Katrina Alexander, pictured with now retired jockey Noel Harris, is making a return to the trainers ranks in the new season – Race Images
Katrina Alexander, pictured with now retired jockey Noel Harris, is making a return to the trainers ranks in the new season
Race Images

“But after six weeks there, Jackson just said ‘I don’t want to be here anymore’ so we packed up and came back home (Waipukurau),” Alexander said. “Now we’re shifting back up to Matamata and we’re all looking forward to it.”

Though Alexander started her training career in Woodville in the 1997-98 season after learning the skills working for top trainer Murray Baker, she took her success to the top level when shifting to Matamata in 1998.

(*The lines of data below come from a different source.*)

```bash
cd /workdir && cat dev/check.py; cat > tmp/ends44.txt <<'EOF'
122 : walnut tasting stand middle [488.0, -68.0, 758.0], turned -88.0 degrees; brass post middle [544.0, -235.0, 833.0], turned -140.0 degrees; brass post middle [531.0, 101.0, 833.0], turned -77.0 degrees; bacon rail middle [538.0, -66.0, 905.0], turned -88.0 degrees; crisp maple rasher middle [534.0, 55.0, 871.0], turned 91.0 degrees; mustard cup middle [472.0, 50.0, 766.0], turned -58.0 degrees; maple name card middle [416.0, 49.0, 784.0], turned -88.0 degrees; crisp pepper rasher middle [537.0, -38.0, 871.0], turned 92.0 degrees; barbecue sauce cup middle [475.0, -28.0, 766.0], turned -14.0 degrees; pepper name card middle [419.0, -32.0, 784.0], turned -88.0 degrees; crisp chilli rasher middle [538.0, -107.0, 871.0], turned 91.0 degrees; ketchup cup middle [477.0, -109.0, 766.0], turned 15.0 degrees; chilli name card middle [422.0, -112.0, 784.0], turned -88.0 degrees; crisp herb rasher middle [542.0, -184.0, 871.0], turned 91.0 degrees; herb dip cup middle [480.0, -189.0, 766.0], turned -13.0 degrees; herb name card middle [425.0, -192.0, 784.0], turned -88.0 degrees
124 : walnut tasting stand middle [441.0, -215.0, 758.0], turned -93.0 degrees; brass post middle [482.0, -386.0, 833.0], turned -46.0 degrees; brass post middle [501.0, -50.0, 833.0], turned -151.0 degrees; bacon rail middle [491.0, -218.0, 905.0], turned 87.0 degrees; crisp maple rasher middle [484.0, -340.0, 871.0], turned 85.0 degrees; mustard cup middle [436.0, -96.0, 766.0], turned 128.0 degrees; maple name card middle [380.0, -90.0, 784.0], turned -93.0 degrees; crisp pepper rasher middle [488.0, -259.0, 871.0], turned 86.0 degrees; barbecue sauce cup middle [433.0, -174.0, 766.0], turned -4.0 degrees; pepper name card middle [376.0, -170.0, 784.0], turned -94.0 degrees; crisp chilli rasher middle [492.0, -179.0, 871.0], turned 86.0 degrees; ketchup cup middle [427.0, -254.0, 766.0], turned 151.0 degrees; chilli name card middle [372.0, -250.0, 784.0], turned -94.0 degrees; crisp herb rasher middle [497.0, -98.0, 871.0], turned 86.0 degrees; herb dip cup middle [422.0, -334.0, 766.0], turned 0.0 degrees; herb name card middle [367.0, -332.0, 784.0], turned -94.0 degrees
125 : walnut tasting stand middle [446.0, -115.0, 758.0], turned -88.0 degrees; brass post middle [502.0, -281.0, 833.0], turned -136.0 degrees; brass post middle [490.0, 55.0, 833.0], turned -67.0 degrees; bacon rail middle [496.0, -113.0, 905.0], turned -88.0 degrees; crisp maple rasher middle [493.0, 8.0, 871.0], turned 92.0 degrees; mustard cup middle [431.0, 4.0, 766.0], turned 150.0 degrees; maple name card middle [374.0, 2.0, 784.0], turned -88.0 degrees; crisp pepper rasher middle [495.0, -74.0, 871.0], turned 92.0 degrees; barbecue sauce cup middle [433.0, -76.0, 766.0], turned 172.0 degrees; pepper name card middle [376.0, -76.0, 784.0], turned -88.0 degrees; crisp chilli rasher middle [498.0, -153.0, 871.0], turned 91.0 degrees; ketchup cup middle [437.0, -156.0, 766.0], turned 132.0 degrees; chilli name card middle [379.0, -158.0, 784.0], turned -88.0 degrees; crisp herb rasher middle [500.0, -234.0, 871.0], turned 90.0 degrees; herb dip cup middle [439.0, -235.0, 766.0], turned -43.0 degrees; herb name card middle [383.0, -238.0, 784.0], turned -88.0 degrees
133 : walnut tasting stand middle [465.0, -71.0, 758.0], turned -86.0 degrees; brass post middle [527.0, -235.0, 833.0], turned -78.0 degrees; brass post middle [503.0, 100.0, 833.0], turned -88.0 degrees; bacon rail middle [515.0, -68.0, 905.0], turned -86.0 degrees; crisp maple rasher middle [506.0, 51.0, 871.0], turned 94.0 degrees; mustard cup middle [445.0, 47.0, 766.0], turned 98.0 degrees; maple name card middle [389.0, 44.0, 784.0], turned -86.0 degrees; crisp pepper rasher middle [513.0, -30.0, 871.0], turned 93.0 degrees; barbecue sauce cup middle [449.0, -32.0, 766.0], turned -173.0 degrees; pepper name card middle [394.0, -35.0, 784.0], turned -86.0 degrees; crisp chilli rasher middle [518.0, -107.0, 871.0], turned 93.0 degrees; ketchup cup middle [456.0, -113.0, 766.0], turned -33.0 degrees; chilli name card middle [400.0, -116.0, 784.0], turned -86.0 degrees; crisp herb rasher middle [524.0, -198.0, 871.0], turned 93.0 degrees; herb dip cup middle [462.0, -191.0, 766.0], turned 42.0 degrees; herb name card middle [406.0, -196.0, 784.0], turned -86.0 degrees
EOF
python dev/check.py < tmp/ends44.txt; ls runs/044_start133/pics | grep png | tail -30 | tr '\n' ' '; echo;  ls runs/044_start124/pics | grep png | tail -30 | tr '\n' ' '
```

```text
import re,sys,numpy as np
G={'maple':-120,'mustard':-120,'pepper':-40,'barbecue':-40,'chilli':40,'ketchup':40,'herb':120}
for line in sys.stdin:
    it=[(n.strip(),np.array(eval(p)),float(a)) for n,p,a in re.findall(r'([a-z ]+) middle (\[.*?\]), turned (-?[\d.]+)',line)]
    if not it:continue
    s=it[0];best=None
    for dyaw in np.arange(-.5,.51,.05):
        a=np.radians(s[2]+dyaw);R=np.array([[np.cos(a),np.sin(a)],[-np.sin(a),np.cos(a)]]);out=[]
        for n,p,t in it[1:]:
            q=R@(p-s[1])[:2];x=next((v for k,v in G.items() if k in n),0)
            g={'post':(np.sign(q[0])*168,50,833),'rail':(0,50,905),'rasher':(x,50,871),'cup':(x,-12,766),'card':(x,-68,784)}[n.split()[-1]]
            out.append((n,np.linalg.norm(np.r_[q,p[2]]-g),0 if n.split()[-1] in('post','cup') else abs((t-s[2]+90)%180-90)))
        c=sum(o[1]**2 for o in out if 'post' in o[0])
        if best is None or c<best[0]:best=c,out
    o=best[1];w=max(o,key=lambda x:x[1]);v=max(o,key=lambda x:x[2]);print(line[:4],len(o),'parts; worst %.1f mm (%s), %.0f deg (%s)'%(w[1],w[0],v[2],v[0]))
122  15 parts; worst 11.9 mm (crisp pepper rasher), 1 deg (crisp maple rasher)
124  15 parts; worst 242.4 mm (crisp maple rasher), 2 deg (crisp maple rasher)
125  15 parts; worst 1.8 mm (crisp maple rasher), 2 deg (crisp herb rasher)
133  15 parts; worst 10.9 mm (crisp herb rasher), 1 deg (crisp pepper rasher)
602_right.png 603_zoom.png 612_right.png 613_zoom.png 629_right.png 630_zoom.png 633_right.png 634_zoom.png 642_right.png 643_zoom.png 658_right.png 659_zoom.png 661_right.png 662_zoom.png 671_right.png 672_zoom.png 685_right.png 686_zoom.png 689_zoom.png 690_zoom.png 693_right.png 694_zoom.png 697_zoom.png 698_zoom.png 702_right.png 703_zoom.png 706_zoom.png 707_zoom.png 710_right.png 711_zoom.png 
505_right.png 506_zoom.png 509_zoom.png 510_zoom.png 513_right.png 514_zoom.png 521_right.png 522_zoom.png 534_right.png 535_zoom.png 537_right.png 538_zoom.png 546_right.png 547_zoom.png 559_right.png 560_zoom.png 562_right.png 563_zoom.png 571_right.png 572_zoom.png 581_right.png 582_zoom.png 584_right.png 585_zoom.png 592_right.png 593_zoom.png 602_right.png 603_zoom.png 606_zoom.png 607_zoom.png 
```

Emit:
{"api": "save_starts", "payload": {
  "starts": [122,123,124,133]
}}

She recorded the first of her five black type wins when Mi Babe was a Group Three winner at Ellerslie on Boxing Day, 1998. The filly had earlier recorded a couple of wins and a third in Gr.1 New Zealand 1000 Guineas (1600m) between seconds in Gr.3 Desert Gold Stakes (1600m) and Gr.3 Eulogy Stakes (1600m).

A couple of seasons later stablemate Nikisha won the Gr.2 Queen Elizabeth Handicap (2400m) at Ellerslie before finishing third in Our Unicorn’s Gr.1 Auckland Cup (3200m). Kalamata then emerged and Alexander hit the jackpot with Honor Babe.

Kalamata won the 2003 Listed Waikato Stud Stakes (1200m) at Wanganui and later ran third in the 2004 Gr.1 Mudgway Partsworld Stakes (1400m) at Hastings to Starcraft and Miss Potential after being unbeaten in her four lead-up starts that campaign.

Honor Babe went on to supercede Kalamata with six wins, including four on end culminating with victory in the 2003 Listed Marton Cup (2200m). She was then taken to Sydney where she was twice placed before crediting Alexander with her first Group One win in the 2003 Sydney Cup.

Alexander still remembers her nervousness during Honor Babe’s Randwick triumph and she admits to a similar feeling in her comeback to training.

“I’m looking forward to it, but there’s a little bit of nervousness,” she said. “Things have changed a bit since I gave up training, but I’m sure I’ll soon be back in the swing of it.

“This time I’ll be in partnership with Simon and that’s good for him, too. He was always part of it when I was last training. He’s as keen as I am and so are our daughters, who will also be involved.”

Alexander experienced her best season (win-wise) in 2005-06 with 22 winners and saddled up her last winner, Destiny Cover, at Trentham in October 2013.